CONTACT did not become part of everyday work in care homes in a pandemic. We did not develop and sustain sufficient coherence in our messaging and education around the technology; roles were enacted and adapted based on partial or mis-information and tended toward mechanistic study requirements rather than fostering and sustaining in situ usefulness of the technology; the resources and mechanisms we offered to help the homes overcome barriers to normalisation were insufficient for overcoming the perceived (for example, resident inconvenience) and actual (regular battery changes and associated study requirements) limitations of the technology; and, finally, the relatively short time scale of 2 months of full intervention in a post-vaccination context meant learning reinforced negative perceptions that the technology lacked utility for IPC.
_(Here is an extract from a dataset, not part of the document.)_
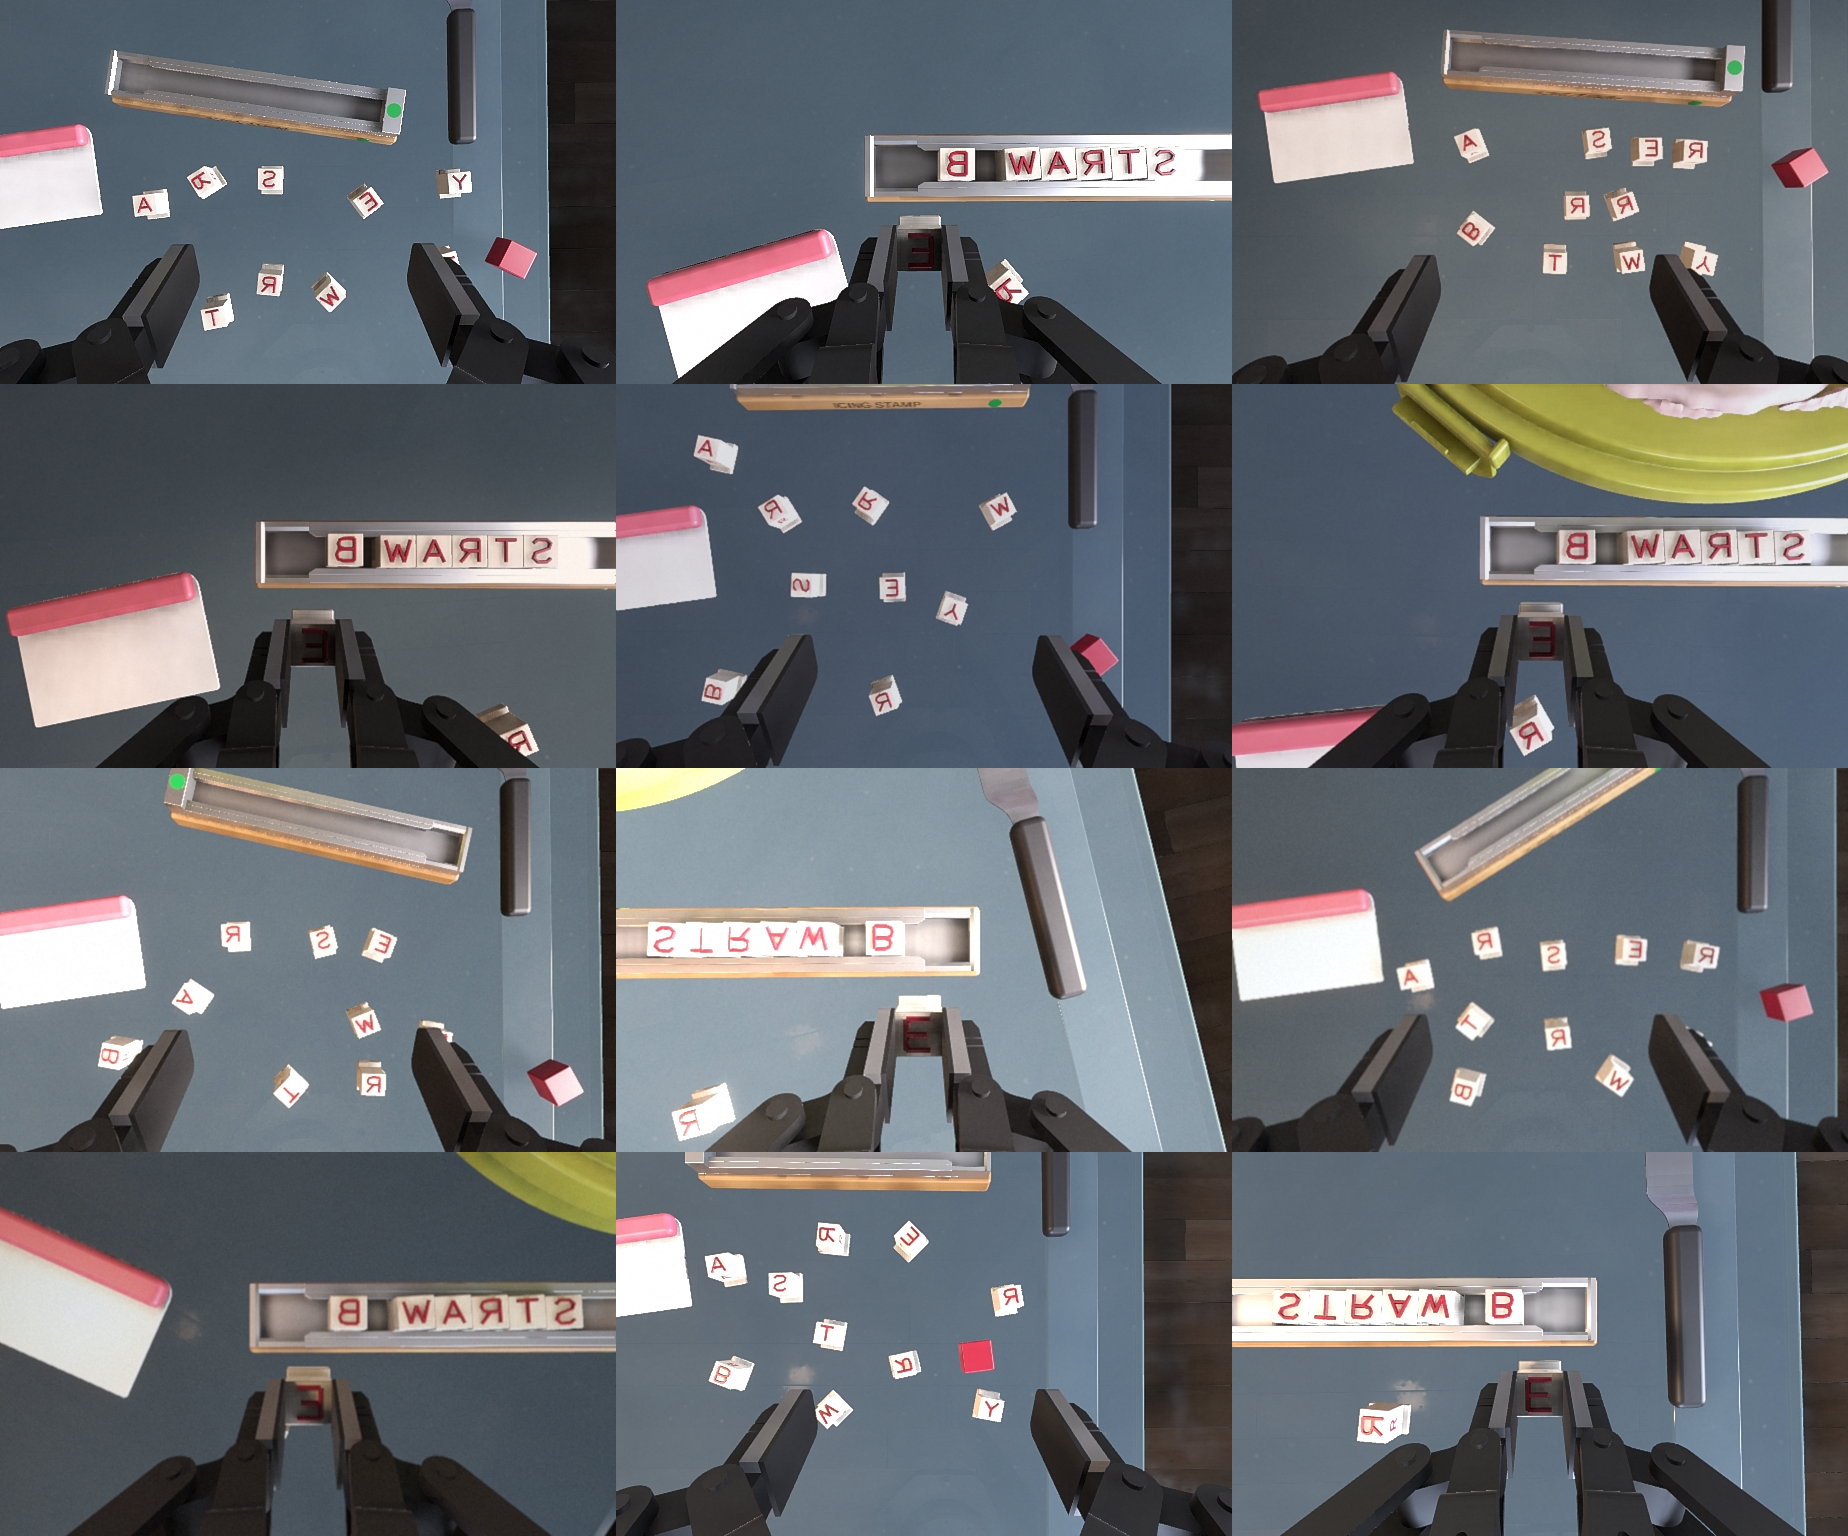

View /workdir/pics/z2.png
However, concluding BLE wearables have no promise or cannot become part of normal work in care homes would be premature. With caveats, we provided social network data to UK SAGE—Scientific Advisory Group for Emergencies—Social Care subgroup and enabled the UK PROTECT National Core Study on COVID-19 to examine air quality and ventilation in care homes [59].

COVID-19 meant the research team had to resort to implementation methods we knew were suboptimal. In a non-pandemic context, with sufficient time and planning, a theory-based plan for optimising for the challenges, barriers, and levers in care homes could result in greater normalisation of the technology. The technical performance of the wearable technology used was adequate for useful contact tracing, if BLE wearable systems were adapted and co-developed with homes as part of planned implementation to encourage the requisite shared understanding of how data from wearables will be used and the actions that could be taken as a result; BLE wearables may yet play a part in the response to pandemics that we know will emerge in the future.